We tested the deprotector on several protection products on market, and none of them can survive this simple deprotector. Even if anti-debug and anti-trace tricks are usually used by those tools, the original assemblies can be retrieved by simply executing the protected assembly once through the deprotector. Since this is a fundamental flaw, it's impossible to overcome it. Some deprotection mechanisms might be blocked over time, for example, the profiling APIs can be blocked by disabling certain environment variables, but there will be always other mechanisms available to get into the process to undo the protection. There are a few more mechanisms that will be posted over time, such as fusion hooking, delegation hooking, win32 API hooking, etc.
Salamander Protector
Our salamander protector is not a whole assembly protection tool, and thus the deprotector discussed here won't defeat it. The protected assembly by Salamander Protector does not have its MSIL code inside the memory, therefore, any memory dump will not get the MSIL code. Our protector does not prevent people from viewing metadata, and the protected code remains valid .NET format, rather than in native format. After protection, all class/method names are still visible, with only the MSIL code is transformed, which is why we bundle the obfuscator in the protector package.

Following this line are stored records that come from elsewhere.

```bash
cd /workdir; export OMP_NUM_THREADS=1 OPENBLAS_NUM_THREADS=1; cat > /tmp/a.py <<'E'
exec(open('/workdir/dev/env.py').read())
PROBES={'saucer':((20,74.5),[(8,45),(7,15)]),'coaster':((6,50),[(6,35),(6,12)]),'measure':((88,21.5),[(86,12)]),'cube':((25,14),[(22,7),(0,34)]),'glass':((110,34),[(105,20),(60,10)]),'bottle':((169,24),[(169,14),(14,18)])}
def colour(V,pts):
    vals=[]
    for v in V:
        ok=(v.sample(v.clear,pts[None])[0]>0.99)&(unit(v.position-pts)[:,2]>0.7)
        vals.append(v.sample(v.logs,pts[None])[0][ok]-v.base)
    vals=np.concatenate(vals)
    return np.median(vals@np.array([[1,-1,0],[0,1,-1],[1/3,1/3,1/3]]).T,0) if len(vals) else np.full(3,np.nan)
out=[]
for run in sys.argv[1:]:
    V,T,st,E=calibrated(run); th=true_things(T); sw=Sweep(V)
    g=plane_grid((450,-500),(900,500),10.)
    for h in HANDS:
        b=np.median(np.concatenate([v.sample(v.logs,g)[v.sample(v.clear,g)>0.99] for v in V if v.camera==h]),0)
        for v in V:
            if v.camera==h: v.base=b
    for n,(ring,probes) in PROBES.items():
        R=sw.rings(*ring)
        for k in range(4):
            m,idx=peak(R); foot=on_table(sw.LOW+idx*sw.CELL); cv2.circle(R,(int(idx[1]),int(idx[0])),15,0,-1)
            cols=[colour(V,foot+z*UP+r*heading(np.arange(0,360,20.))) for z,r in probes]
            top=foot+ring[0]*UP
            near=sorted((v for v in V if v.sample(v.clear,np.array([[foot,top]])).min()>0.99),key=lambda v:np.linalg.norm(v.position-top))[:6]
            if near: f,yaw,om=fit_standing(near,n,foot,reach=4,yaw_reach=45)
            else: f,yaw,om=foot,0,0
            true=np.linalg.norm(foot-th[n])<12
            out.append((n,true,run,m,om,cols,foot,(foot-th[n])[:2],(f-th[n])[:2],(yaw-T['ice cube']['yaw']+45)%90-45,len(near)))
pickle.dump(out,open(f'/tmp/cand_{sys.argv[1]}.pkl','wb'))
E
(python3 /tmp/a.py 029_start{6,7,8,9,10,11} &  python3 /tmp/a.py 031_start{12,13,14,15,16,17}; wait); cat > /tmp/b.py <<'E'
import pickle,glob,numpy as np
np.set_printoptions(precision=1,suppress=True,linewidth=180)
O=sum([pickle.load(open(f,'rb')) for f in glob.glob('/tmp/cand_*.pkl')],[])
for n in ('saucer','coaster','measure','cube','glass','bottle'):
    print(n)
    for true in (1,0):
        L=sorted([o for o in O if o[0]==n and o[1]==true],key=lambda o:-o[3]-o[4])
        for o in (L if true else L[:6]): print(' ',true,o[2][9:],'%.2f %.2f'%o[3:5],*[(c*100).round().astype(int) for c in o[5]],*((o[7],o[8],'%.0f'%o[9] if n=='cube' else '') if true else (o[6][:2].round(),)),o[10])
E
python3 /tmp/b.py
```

Potential ways to stop DeProtector
This current version of the DeProtector is not difficult to stop. The following are some tricks that whole assembly protection tools can use to block this sample DeProtector:
Disable the Cor_Enable_Profiling and the COR_PROFILER environmental variables in the native loader, so the .NET profiling interface will be prohibited.
Once a PE file is loaded, modify the PE header, so this DeProtector does not consider it as an EXE/DLL image, and thus not get dumped. For more info, please check the SaveFile () method of the Dump.cpp source.
Examine the time stamp and checksum of those common .NET dlls (e.g., mscoree.dll), don't load if they are modified, which prevents DLL redirects. This has one consequence, that is the protected code may not execute in future versions of .NET Framework.
Future directions
We will continue to release DeProtector versions using other technologies. A professional version of the DeProtector will be included into our free .NET Explorer package (http://www.remotesoft.com/dotexplorer), which will use much more advanced techniques to dump out assemblies from CLR engine. Source code may not be provided in the future. Overall, we truly believe whole assembly protection is not the way to go, and it is IMPOSSIBLE to block all potential places where memory can be dumped. We will show you, stay tuned.
In CLR world, fusion refers to the assembly loading phrase. Comparing with win32 world, fusion can be considers as DLL loader. The fusion manager is responsible for assembly probing (from GAC or Bin folder ect), loading into correct context, and then passing to jit phrase. I think fusion hooking means hooking the core functions to monitor assembly laoding.
Delegation usually means callback mechalims in CLR world. I am not sure how delegation hooking helps depretector here.